С падением замка в Кракове русским войскам оставалось занять лишь последние опорные пункты конфедератов — Тынец, Ландскрону и Ченстохов, но и этого не пришлось делать, так как Австрия и Пруссия, страшившиеся полного подчинения Россией Речи Посполитой, осуществили вооруженное вмешательство в польские дела. Вена и Берлин воспользовались тем, что Россия вела войну с турками. От нее требовали мира и отказа от Молдавии и Валахии, освобожденных русским оружием, а в вознаграждение предлагали взять часть польских земель. В то же время Австрия двинула войска в пределы Краковского воеводства. Невзирая на протесты, австрийцы прорвали русские кордоны и захватили Тынец. В северную часть Польши вошли двадцать тысяч пруссаков.

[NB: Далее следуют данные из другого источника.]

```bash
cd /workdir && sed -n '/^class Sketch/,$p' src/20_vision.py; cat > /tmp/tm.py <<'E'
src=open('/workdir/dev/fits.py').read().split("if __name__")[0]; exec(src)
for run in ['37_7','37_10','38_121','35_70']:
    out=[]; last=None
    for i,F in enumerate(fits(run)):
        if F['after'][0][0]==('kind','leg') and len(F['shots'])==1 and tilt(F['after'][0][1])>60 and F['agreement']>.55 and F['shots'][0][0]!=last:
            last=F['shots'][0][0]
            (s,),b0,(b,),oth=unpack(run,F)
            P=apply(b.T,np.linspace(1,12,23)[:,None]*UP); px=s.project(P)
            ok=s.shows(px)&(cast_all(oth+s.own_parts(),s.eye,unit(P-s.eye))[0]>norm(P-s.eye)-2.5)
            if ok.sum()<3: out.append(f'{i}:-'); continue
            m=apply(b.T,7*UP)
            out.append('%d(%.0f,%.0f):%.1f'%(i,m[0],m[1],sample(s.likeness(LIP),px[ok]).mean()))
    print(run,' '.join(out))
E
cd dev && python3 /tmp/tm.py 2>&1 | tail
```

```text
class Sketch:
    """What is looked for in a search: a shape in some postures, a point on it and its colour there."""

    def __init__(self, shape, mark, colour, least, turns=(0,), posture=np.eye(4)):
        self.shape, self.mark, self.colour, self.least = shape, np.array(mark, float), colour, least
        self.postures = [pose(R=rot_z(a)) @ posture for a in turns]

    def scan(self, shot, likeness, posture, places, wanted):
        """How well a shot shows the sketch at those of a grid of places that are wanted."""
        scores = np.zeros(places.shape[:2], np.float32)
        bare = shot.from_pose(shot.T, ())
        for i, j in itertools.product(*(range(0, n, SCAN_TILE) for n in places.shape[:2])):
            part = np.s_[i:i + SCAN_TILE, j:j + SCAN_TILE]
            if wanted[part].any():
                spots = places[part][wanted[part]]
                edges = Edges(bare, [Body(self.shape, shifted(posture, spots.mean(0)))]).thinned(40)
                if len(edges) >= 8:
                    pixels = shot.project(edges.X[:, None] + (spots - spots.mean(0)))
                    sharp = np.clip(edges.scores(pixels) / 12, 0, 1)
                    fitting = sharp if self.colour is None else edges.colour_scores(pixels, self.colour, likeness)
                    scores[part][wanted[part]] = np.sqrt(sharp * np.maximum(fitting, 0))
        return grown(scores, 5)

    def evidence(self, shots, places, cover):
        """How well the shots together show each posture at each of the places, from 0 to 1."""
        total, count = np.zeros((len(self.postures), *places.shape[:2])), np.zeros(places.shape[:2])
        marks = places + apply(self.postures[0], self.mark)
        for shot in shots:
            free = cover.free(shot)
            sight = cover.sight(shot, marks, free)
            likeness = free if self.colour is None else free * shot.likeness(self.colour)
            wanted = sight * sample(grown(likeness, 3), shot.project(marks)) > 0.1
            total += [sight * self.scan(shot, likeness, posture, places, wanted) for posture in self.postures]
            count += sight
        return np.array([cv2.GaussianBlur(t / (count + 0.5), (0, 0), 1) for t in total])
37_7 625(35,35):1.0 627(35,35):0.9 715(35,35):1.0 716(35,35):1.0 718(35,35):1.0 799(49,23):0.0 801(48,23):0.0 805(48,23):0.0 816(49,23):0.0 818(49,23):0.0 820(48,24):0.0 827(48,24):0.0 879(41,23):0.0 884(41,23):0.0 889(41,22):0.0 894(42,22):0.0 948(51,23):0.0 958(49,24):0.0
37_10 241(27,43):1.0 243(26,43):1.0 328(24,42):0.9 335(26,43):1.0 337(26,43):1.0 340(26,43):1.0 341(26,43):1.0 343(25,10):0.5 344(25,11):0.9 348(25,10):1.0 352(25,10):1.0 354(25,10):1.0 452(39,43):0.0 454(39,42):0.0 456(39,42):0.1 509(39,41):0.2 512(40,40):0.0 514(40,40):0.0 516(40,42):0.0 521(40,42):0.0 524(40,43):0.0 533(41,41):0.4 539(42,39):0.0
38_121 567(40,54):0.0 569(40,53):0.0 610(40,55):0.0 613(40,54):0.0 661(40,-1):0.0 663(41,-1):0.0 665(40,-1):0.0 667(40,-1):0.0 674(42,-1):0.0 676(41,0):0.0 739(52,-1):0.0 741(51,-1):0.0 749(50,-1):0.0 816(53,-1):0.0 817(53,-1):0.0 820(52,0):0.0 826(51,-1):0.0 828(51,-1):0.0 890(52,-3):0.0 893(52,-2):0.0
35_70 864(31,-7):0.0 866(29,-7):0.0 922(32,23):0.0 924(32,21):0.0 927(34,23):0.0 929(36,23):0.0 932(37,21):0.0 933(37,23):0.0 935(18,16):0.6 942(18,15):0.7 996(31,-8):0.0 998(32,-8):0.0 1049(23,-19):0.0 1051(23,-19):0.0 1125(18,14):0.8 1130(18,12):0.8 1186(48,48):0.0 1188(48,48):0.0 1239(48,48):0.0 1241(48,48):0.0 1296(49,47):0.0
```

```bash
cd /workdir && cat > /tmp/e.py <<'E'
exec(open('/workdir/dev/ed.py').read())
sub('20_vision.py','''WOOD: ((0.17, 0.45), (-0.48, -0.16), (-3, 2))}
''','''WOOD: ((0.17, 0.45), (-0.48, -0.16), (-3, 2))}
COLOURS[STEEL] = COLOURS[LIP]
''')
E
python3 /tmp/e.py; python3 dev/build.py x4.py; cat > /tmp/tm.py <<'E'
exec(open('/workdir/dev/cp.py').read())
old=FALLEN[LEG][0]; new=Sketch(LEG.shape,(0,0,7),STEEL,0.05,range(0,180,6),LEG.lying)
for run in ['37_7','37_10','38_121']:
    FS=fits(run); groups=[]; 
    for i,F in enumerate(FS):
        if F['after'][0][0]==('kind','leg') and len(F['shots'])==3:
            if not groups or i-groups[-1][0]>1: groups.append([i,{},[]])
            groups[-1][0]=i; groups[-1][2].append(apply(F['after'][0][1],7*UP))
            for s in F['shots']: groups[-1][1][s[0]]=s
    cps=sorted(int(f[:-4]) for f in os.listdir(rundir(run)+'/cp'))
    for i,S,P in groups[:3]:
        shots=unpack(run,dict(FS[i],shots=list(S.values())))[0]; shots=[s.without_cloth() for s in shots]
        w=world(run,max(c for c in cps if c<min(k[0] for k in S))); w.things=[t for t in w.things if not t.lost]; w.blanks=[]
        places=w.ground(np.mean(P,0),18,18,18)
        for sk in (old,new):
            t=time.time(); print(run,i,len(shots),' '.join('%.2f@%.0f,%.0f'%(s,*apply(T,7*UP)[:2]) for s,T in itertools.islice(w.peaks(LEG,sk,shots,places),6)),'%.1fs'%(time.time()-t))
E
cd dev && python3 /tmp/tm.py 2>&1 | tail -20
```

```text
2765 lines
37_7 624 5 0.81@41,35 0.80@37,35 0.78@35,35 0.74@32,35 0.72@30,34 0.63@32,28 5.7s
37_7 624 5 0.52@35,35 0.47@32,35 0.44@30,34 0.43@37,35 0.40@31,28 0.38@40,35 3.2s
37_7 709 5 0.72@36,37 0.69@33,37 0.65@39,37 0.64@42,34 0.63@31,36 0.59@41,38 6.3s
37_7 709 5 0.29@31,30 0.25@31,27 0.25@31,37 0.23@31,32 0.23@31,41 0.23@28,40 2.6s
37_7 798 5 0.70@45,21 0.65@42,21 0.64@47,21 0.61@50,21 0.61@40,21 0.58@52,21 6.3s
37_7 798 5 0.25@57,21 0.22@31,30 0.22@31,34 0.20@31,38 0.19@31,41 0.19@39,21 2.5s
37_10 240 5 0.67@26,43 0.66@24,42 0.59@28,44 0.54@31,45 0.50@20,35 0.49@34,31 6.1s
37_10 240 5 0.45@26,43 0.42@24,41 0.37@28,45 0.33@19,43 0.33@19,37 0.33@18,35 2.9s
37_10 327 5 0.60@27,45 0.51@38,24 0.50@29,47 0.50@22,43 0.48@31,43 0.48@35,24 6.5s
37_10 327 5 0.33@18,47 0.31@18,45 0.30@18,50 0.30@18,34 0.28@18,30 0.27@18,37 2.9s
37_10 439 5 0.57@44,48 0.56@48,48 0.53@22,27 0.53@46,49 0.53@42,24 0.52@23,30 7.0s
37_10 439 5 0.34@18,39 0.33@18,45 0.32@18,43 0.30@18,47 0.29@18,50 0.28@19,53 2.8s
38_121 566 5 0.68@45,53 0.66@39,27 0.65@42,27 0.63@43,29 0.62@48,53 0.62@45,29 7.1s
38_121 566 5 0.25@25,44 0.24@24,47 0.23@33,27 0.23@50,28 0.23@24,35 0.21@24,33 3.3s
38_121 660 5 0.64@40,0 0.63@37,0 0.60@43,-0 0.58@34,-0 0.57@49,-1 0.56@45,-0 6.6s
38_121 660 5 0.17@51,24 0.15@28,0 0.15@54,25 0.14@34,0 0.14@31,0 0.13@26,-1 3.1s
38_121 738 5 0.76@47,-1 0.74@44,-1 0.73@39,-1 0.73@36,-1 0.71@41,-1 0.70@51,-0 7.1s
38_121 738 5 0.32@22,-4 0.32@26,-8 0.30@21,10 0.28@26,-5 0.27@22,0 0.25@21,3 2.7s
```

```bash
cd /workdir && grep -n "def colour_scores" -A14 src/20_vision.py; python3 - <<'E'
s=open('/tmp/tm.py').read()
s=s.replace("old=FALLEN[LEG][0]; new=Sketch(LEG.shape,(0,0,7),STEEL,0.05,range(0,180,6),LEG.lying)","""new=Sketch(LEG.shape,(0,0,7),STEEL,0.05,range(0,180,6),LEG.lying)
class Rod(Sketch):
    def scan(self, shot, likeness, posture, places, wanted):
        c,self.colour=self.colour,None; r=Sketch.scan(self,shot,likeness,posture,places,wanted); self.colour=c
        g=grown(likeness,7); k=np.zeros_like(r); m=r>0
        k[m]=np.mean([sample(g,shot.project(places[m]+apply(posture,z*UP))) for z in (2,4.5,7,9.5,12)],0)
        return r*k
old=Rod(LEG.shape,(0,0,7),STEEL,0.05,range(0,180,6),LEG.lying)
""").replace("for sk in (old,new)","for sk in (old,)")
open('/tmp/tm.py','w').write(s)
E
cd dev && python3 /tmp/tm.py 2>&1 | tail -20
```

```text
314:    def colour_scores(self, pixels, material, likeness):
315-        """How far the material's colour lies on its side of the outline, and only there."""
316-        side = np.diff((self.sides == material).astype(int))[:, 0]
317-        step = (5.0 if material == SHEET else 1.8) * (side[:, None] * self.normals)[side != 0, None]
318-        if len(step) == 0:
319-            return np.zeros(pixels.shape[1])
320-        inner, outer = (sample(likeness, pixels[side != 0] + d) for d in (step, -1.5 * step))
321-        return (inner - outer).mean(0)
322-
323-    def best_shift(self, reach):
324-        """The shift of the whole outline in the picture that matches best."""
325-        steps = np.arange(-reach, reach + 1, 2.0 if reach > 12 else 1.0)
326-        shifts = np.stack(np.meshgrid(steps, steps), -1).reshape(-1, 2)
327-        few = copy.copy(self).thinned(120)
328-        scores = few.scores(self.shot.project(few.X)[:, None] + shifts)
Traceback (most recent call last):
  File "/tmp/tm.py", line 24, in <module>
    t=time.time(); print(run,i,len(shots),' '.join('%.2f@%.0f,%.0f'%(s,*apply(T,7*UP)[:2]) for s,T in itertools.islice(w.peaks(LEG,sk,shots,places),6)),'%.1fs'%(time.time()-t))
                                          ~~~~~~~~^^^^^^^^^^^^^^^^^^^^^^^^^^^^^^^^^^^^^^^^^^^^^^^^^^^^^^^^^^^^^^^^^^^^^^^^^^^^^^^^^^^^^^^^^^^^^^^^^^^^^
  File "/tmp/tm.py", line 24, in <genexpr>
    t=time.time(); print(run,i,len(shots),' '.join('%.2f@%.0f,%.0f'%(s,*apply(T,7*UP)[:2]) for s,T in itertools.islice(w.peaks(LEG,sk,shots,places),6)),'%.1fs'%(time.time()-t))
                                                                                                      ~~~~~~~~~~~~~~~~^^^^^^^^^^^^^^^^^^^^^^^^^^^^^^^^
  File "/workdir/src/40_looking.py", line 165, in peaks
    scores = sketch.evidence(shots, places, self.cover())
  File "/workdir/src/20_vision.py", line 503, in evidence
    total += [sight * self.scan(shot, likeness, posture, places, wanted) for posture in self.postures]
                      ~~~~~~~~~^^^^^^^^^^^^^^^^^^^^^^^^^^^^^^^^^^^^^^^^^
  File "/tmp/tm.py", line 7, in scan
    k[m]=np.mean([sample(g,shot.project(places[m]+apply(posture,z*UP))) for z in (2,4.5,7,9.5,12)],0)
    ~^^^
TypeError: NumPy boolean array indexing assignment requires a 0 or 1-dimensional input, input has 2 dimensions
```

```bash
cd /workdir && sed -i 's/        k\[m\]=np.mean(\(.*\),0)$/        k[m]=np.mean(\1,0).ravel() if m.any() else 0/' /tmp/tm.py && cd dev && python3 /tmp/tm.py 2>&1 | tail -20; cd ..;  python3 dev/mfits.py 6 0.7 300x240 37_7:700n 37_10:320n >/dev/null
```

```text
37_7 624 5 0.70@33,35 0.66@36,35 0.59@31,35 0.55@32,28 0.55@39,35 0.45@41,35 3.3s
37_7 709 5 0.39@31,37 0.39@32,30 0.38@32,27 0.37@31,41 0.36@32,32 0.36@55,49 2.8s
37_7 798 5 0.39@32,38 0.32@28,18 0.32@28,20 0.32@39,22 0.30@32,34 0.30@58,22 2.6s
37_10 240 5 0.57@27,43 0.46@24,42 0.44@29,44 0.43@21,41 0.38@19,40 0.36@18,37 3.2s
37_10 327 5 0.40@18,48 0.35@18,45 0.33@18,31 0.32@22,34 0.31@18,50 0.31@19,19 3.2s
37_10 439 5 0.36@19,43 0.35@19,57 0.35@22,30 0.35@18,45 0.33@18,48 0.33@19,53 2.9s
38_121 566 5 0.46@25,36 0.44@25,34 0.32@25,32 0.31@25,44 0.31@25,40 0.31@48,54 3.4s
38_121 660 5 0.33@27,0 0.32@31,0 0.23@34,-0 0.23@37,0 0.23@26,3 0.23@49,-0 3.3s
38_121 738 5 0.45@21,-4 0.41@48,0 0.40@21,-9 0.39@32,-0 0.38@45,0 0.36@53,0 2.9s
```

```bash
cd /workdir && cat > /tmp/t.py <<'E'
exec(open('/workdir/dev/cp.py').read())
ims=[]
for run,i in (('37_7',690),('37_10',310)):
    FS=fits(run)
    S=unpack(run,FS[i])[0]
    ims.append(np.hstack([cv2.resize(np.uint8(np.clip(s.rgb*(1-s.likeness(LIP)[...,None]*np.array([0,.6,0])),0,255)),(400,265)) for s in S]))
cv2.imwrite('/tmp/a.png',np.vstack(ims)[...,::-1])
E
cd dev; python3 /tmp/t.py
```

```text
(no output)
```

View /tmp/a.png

Суворов страдал от возложенной на него Бибиковым миссии — не допускать в глубь Польши австрийцев и соблюдать при этом по отношению к ним полное дружелюбие. Ему приходилось ловчить, лавировать, отстаивая русские интересы. С горьким простодушием жаловался он Бибикову: «Я человек добрый, отпору дать не умею… Простите мне, пора бы мне на покой в Люблин. Честный человек — со Стретеньева дня не разувался: что у тебя, батюшка, стал за политик? Пожалуй, пришли другого; черт с ними сговорит».
В сентябре 1772 года Австрия, Пруссия и Россия договорились о разделе Польши. По договору Екатерина ввела в восточные польские области два новых русских корпуса. Один из них, под командованием И. К. Эльмпта, расположился в Литве. В этот корпус и был переведен Суворов, получивший наконец после непрерывных трехлетних походов месячный отдых в Вильно. Здесь Суворов посещал вечера и балы.
Он чувствовал себя всякий раз неловко, когда, отдав у входа плащ и шляпу, оказывался среди нарядных кавалеров и дам. Зеркало в бронзовой круглой раме отразило маленькую сутуловатую фигурку, обветренное лицо с резко обозначенной продольной морщиной между глаз.
— Красив! Красив! Воистину Нарцисс! — пробормотал Суворов, подняв брови и сердито поблескивая выцветшими голубыми глазами.
Отвернувшись, он пробежал мимо зеркала в залу. Генерал не любил собственной внешности и потому терпеть не мог зеркал.
Почти равнодушный к женщинам, он не чуждался их общества вовсе, зачастую бывал с ними говорлив, остроумен, даже блестящ. Он увлекся беседою с маленькой, курносой и шустрой паненкой, которой было приятно внимание самого Суворова. Смеясь его быстрой французской речи, она делала вид, будто не верит в русское происхождение знаменитого генерала.
— Запевне пан генерал есть поляк? — улыбаясь, допытывалась она.
— Нет, нет, — поддерживал игру Суворов.
— Конечно, курляндчик! — не унималась бойкая пани.
— Я не курляндец.
— Так пршинаймный малороссиаюнчик? То една кровь.
— Опять не угадали. Я москаль, русской, — говорил Суворов.
После бала, вернувшись под утро к себе, он писал своему бывшему начальнику и по-прежнему другу Бибикову о польских женщинах: «Это оне управляют здешним государством, как всюду и везде. Я не чувствовал себя достаточно твердым, чтобы защищаться от их прелестей…»
В Литве Суворов оставался недолго. «Вот теперь я совершенно спокоен, — сообщал он Бибикову из Вильны, получив в октябре приказ направиться к шведской границе. — Следую судьбе моей, которая приближает меня к моему отечеству и выводит из страны, где я желал делать только добро, по крайней мере всегда о том старался. Сердце мое не затруднялось в том, и долг мой никогда не делал тому преград».
Именно те годы довершили формирование полководца и сделали его тем Суворовым, каким он остался в памяти. Сложился его облик, неповторимый и оригинальный; откристаллизовалась речь, исполненная грубоватого юмора, простонародной сочности и меткой афористичности; определился стиль жизни, строгой до аскетизма и близкой солдату. Его победы под Ореховом, Ландскроной и Столовичами являют образцы новаторской тактики, сформулированной позднее в «Науке побеждать» по-суворовски лапидарно, тремя словами — «глазомер быстрота, натиск».
В 1772 году Суворов писал: «Никогда самолюбие, чаще всего производимое мгновенным порывом, не управляло моими действиями, и я забывал о себе, где дело шло об общей пользе. Суровое воспитание в светском обхождении, но нравы невинные от природы и обычное великодушие облегчали мои труды; чувства мои были свободны, и я не изнемогал».